Sequel: Holding On

Bat Country

Chapter Twenty Three

Just after the cigarette pack I took with me was finished I went back home. I didn't want to go back there, I didn't want to live there, but I needed something to calm me down and so far cigarettes proved themselves as the most helpful.

It was so late right now; the streets were sleeping and dead. I could still taste the blood in my mouth and knew my eyeteeth are covered in blood.

The way home was silence, I walked slowly, not wanting to get home. Walking these empty streets was like seeing how my life is going to be now without her. I started to think; maybe I made the wrong decision? Maybe I should just go to Jimmy's house and make things right… But damn, I hate knowing that the right thing to do was breaking up with her. It kills me to know that I could just never change that.
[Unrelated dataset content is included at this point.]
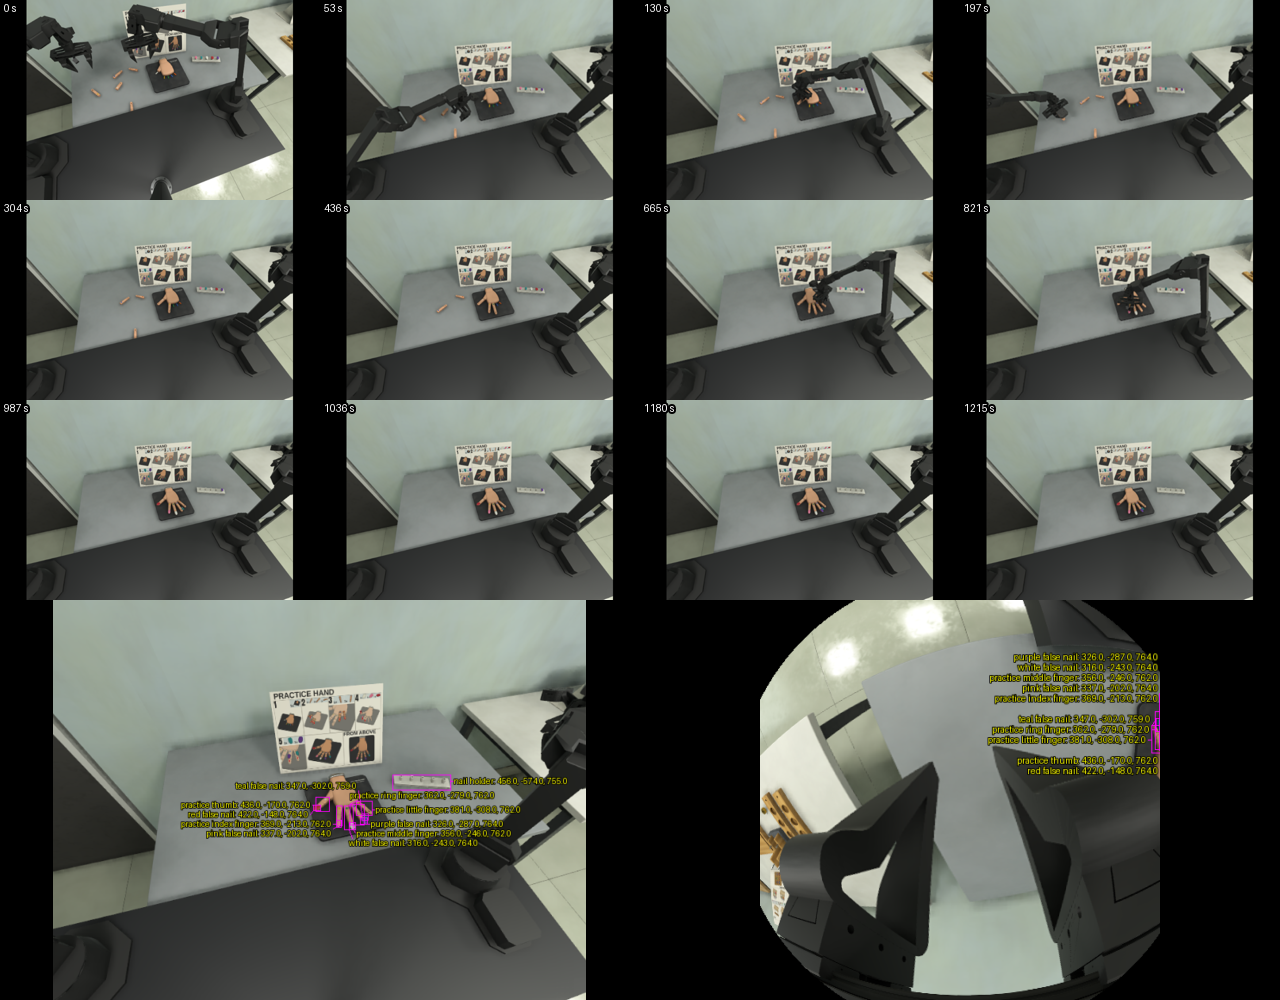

When I got home I didn't notice the car that was parking there, I slowly opened the door and wished so see Val in there. But she wasn't, and she never will be. Never again. Some tears were finding their way to my eyes once again; I didn't even try to stop them, what's the point?

I started going over the stairs to the bathroom so I could wash my teeth, but then again I realized there is no point. I'm alone. Instead, I grabbed a pack of cigarette from the table and collapsed on the couch. I lit it up and started smoking, taking the smoke deep to my lungs and then slowly breathing it out.

The living room was filled in my cigarette smell and smoke. I was lying with my eyes closed on the couch, smoking and crying, trying to understand how in one month my life became a complete mess. Nothing made any sense anymore.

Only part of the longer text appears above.